Intervention (and relevant notes)

Prevent the creation of the hazard.

Do not construct buildings—generally not a practical option, to be sure.

Reduce the amount of the hazard  brought into being.

Lower the height of construction project to below fatal levels—usually not practical, but may be possible in some work zones.

Prevent the release of the hazard.

Install non-slip walking surfaces on roofs and other heights.

Modify the rate of release of the hazard from  its sources.

Use safety lanyards. Use safety nets.

Separate the hazard from the worker by time and space.

Do not schedule unnecessary foot traffic near fall hazards until the hazards are abated.

Separate the hazard from the worker by physical barriers.

Install guardrails on elevated surfaces.

Modify basic qualities of the hazard.

Remove sharp or protruding projections on the ground surface where workers can  fall—practical only for very low heights.

Make worker as injury resistant as possible.

Require, e.g., safety helmets.

Begin to counter damage done by the hazard.

Apply first aid.

Stabilize, treat and rehabilitate worker.

Develop a regionalized trauma system; provide  for effective rehabilitation and retraining.

Evaluation in Public Health

Evaluation in both applied social sciences and epidemiology is “a process that attempts to determine as systematically and objectively as possible the relevance, effectiveness and impact of activities in light of their objectives” (Last 1988). Evaluation is an essential component of public health practice. It occurs at two levels. The first level relies on surveillance systems to determine whether or not entire communities have met their disease and injury reduction objectives, without attempting to determine what caused the observed changes. Federal, state and local government agencies in the United States, for example, have set objectives for the year 2000. One of these objectives is to reduce work-related injures resulting in medical treatment, lost time from work, or restricted work activity to no more than 6 cases per 100 full-time workers per year. Progress in meeting these objectives will be monitored with the national surveillance systems in place.

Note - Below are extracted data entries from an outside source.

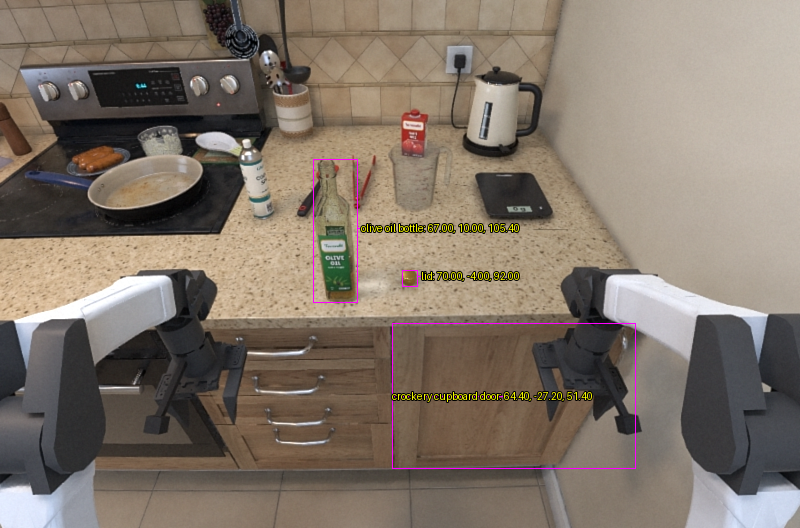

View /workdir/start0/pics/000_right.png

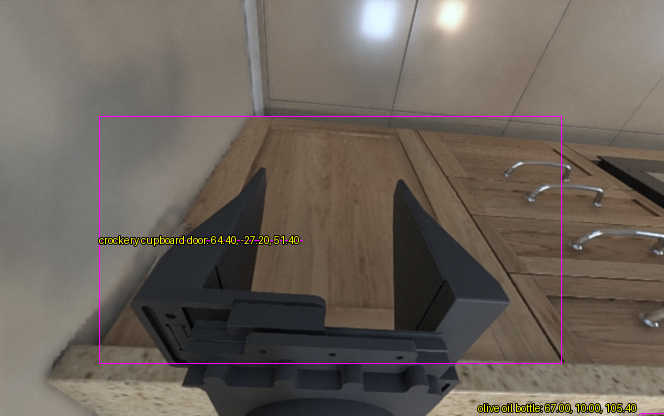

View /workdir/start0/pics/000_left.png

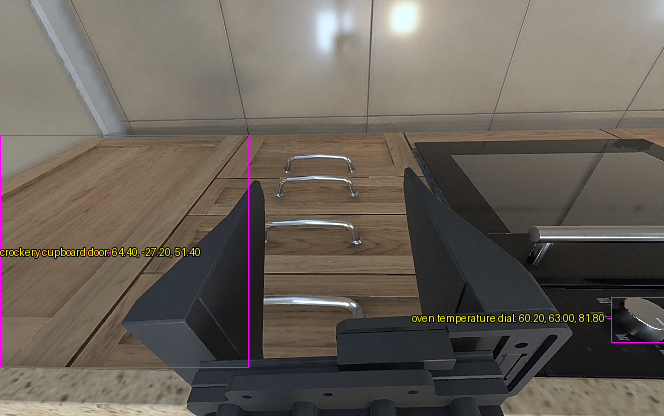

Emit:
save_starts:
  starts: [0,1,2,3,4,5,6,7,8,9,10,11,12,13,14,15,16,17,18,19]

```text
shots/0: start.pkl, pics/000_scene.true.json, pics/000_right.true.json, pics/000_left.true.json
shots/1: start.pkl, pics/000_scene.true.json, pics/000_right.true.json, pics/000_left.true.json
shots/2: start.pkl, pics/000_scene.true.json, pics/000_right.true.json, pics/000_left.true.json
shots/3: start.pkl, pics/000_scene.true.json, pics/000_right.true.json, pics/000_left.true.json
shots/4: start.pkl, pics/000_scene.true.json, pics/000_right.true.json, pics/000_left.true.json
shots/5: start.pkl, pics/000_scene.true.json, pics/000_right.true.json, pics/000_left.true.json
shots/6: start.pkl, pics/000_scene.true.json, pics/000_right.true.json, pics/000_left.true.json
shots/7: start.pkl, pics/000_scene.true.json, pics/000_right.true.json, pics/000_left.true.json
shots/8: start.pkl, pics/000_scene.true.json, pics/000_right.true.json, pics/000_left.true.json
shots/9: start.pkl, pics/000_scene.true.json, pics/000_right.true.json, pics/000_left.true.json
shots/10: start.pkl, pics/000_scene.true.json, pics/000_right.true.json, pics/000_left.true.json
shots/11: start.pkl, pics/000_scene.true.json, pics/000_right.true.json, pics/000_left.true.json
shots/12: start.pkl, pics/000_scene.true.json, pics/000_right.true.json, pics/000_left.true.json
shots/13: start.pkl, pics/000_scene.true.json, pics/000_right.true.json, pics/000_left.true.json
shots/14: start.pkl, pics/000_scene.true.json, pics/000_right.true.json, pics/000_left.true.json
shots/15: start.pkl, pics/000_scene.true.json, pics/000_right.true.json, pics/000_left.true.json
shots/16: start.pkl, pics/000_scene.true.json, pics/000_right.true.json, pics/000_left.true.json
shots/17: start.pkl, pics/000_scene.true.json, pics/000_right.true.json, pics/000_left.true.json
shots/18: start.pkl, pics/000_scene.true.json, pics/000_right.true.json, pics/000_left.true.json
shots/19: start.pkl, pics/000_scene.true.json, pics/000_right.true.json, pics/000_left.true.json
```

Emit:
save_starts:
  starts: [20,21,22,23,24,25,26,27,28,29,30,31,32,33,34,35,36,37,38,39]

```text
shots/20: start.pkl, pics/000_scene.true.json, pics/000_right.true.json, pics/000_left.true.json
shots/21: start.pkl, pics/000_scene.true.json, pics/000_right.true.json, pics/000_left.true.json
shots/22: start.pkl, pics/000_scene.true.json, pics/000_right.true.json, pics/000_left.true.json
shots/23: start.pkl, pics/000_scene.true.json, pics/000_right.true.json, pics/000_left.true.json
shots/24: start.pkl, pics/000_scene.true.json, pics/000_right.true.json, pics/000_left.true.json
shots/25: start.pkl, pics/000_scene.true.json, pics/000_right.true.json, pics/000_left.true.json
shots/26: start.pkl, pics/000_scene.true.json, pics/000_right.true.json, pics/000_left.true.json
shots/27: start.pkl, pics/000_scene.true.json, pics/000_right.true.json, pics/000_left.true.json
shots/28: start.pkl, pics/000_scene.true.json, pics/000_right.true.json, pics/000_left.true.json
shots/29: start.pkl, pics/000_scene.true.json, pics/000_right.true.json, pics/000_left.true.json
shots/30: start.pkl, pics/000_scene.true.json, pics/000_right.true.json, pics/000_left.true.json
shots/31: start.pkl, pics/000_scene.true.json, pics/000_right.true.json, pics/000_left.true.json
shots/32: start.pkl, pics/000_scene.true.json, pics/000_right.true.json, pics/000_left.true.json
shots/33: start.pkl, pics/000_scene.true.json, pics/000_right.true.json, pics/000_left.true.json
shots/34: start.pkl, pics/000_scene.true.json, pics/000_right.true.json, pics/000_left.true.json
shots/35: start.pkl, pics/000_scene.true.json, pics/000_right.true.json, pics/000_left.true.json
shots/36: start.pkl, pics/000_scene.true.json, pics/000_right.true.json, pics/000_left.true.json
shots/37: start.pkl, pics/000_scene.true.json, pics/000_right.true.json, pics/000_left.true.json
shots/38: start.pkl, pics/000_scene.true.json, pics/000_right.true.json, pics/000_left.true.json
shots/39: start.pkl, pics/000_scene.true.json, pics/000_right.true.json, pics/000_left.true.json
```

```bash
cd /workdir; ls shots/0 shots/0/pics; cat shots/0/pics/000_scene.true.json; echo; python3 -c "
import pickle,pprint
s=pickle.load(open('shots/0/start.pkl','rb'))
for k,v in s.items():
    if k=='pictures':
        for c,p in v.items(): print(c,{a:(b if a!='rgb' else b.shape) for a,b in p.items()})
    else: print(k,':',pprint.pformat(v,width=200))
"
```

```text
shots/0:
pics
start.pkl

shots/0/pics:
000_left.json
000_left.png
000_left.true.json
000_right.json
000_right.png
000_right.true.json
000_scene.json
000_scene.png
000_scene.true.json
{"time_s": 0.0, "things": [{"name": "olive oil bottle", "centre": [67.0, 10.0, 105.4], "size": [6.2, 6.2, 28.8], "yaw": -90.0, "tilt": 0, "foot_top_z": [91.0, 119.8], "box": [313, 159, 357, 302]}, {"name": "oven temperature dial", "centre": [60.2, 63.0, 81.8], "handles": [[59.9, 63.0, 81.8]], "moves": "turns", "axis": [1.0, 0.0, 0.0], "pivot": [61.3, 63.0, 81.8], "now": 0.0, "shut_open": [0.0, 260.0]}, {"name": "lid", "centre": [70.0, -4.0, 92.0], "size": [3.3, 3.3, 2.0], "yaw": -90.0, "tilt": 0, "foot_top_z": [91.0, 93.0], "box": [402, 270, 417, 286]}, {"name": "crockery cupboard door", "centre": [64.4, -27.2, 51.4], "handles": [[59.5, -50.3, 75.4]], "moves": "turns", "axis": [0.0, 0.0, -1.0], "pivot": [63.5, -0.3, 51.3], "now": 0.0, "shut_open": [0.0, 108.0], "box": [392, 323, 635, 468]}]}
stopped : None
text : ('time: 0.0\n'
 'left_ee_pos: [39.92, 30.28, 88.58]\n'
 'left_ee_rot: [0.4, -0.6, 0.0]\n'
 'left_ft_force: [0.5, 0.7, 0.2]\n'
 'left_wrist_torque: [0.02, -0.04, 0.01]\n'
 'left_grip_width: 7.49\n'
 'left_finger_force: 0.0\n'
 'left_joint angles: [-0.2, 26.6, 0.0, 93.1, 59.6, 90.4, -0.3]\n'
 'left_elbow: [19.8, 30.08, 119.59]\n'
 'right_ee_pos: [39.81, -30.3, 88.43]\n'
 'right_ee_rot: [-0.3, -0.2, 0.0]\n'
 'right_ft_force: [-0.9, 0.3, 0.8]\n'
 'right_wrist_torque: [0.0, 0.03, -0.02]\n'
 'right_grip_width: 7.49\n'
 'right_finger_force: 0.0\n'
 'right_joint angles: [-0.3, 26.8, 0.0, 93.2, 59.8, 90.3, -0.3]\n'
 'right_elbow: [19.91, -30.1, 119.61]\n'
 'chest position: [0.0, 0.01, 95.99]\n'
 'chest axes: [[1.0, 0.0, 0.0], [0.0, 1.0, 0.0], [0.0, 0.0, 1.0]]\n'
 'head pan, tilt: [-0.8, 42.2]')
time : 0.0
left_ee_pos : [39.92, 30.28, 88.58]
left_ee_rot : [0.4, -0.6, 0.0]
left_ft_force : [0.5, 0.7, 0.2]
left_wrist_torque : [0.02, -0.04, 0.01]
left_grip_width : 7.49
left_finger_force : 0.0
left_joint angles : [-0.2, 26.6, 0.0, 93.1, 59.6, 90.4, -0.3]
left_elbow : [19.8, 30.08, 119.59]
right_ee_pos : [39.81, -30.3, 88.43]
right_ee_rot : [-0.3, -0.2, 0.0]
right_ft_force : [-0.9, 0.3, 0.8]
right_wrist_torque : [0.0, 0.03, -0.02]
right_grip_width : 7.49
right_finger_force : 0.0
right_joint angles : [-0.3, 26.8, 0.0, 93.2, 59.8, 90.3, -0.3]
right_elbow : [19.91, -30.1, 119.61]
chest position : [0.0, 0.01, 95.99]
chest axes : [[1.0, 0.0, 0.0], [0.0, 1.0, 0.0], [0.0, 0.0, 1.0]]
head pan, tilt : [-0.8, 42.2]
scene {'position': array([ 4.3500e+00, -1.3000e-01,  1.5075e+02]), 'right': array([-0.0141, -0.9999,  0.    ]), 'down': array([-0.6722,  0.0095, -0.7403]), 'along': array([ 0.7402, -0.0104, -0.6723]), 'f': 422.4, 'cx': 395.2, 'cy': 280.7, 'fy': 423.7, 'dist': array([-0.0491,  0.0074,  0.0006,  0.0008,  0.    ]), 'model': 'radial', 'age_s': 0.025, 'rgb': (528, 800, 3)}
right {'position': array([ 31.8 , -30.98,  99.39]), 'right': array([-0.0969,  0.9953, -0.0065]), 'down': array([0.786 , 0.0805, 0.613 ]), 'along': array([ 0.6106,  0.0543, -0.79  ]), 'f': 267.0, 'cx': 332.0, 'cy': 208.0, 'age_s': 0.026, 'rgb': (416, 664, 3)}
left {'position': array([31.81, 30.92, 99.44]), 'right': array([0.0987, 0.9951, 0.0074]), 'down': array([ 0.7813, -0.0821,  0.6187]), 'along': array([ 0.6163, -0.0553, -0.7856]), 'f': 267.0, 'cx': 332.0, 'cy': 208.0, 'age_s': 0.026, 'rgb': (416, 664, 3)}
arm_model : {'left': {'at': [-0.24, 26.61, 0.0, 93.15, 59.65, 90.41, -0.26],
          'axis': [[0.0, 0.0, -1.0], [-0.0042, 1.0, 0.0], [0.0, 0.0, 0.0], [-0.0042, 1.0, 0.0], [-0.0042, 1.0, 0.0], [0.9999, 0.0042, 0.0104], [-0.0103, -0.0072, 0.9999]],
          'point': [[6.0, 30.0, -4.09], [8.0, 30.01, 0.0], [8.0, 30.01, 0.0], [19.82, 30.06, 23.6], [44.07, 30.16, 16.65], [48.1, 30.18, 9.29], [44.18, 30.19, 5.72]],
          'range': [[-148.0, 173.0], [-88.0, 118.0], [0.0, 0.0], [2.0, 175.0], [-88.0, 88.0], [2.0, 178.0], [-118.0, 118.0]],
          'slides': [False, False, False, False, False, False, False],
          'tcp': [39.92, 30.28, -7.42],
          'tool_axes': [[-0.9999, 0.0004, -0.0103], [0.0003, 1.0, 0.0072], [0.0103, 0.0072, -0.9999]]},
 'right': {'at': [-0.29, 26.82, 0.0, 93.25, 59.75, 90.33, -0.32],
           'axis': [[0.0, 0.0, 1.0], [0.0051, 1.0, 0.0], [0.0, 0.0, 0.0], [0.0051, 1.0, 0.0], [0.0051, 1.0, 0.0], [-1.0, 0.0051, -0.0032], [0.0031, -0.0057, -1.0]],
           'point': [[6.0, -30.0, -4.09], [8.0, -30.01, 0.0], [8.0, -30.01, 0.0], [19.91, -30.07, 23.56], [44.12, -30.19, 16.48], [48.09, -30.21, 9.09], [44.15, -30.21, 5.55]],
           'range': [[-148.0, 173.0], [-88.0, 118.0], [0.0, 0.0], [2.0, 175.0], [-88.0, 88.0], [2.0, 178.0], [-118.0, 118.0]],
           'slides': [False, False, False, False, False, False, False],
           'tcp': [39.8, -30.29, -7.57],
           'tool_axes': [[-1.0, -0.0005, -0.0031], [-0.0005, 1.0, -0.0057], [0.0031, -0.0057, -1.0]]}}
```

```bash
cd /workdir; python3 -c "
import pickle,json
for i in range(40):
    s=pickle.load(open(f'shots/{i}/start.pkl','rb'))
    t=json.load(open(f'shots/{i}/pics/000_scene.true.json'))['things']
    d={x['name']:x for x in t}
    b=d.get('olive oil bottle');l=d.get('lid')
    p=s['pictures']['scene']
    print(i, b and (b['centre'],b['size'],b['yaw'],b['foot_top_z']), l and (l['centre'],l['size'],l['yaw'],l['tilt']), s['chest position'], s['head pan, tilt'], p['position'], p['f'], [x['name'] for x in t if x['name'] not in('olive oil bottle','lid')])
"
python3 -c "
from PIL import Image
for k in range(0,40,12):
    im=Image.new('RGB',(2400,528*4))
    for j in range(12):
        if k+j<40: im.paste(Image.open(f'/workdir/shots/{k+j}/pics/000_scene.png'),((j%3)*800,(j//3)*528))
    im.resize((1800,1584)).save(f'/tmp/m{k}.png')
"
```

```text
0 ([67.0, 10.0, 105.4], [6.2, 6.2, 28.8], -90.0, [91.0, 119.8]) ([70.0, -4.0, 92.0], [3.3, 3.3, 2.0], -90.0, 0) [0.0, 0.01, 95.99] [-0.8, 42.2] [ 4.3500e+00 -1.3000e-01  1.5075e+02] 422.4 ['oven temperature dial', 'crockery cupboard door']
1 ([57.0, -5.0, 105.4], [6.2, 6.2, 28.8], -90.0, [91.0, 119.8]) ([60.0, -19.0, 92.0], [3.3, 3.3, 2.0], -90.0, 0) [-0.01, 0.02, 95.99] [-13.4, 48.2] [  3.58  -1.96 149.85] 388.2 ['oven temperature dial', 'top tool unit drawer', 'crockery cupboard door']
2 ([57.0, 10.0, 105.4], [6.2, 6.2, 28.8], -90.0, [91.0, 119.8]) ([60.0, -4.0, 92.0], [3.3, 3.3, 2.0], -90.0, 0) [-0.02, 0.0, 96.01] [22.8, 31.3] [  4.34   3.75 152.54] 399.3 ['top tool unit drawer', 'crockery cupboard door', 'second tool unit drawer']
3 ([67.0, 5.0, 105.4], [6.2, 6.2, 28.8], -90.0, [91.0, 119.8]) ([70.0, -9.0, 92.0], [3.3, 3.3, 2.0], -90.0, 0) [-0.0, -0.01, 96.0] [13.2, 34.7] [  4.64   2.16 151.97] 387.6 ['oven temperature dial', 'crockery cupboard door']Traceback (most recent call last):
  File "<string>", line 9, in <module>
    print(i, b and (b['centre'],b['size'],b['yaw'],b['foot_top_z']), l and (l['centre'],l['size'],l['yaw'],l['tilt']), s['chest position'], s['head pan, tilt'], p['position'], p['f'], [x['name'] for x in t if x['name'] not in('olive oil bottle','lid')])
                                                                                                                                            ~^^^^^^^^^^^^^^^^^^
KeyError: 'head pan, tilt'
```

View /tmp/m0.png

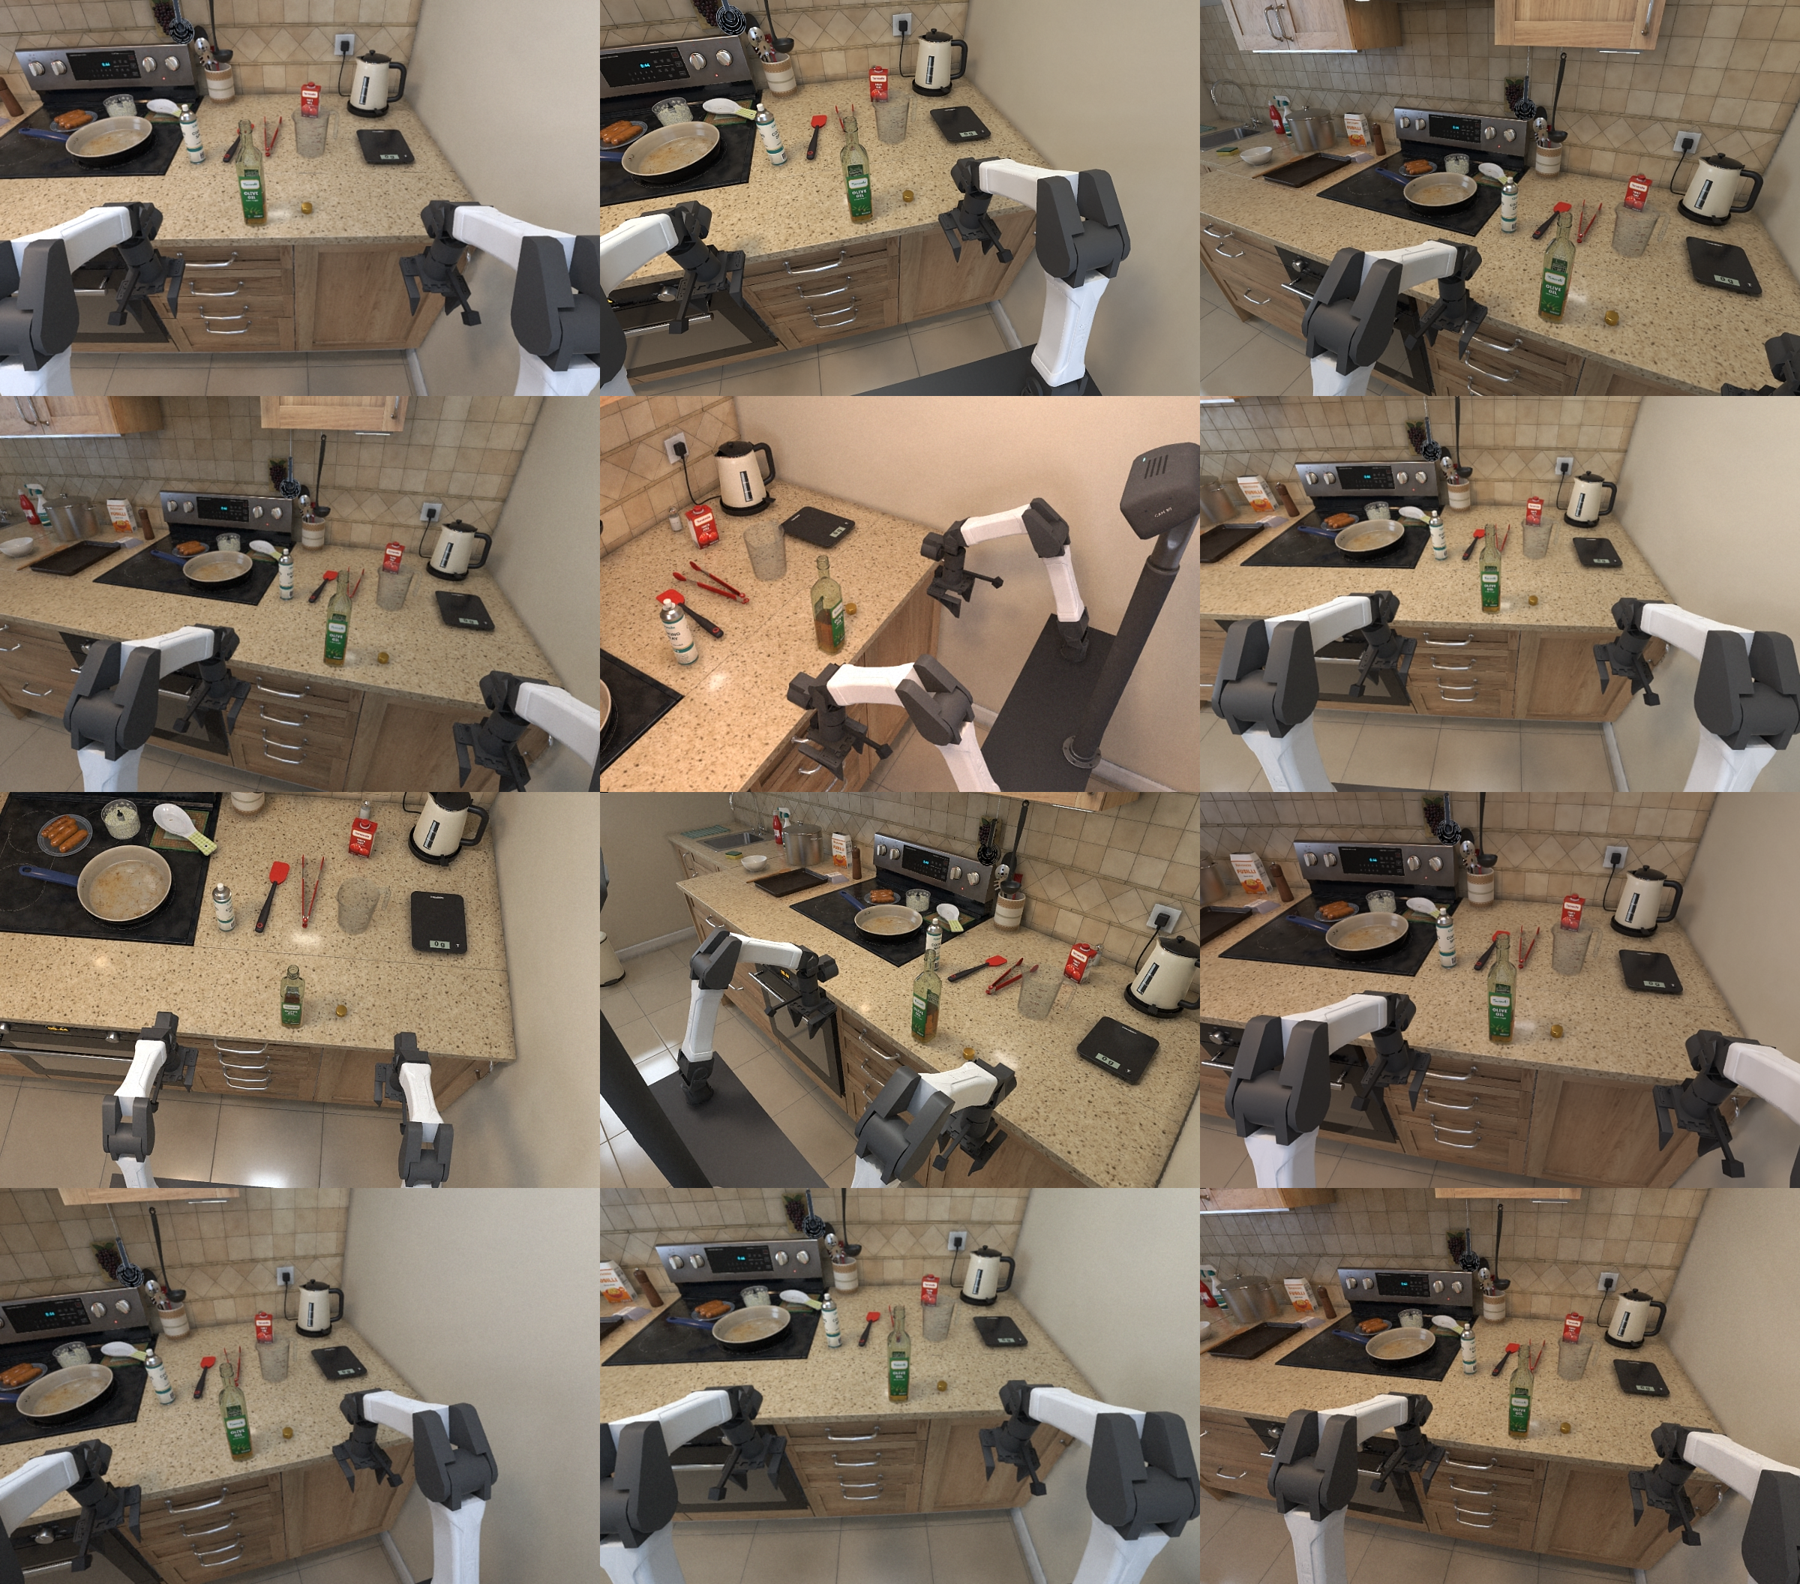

The second level of evaluation focuses on determining the effectiveness of policies, programmes and specific interventions. Ideally, this requires the application of controlled experimental or quasi-experimental study designs. Mohr and Clemmer (1989), for example, conducted a time series study of injury rates in those mobile off-shore oil rigs that opted to implement a new technology to assist workers in connecting drill pipes, compared with rates in those rigs that did not have the new technology. Although injury rates were going down over the period of the installation of the new equipment, the authors were able to attribute a decrease of 6 injuries per 100 workers per year to the new safety equipment and to demonstrate that the savings from injury prevention resulted in a full recovery of the initial capital and installation costs within 5.7 years. Unfortunately, this type of scientific evaluation of programmes and interventions in occupational health and safety is rare and often methodologically flawed (Goldenhar and Schulte 1994).

Summary

The above-mentioned programme demonstrates well the various components in the public health approach to reducing injuries in the workplace. Assessing the injury problem and establishing an ongoing surveillance system was an essential part of this and earlier studies of injuries on oil rigs that were conducted by these authors. The subsequent development of a simple engineering prevention strategy was then followed by a rigorous evaluation strategy which included an evaluation of cost savings. Such studies have been the mainstay of the public health approach to the prevention of other occupational diseases. In the future, the integration of occupational injury prevention into the assessment, intervention and evaluation phases of public health practice has the potential to be an important step toward more effective protection and promotion of health in communities.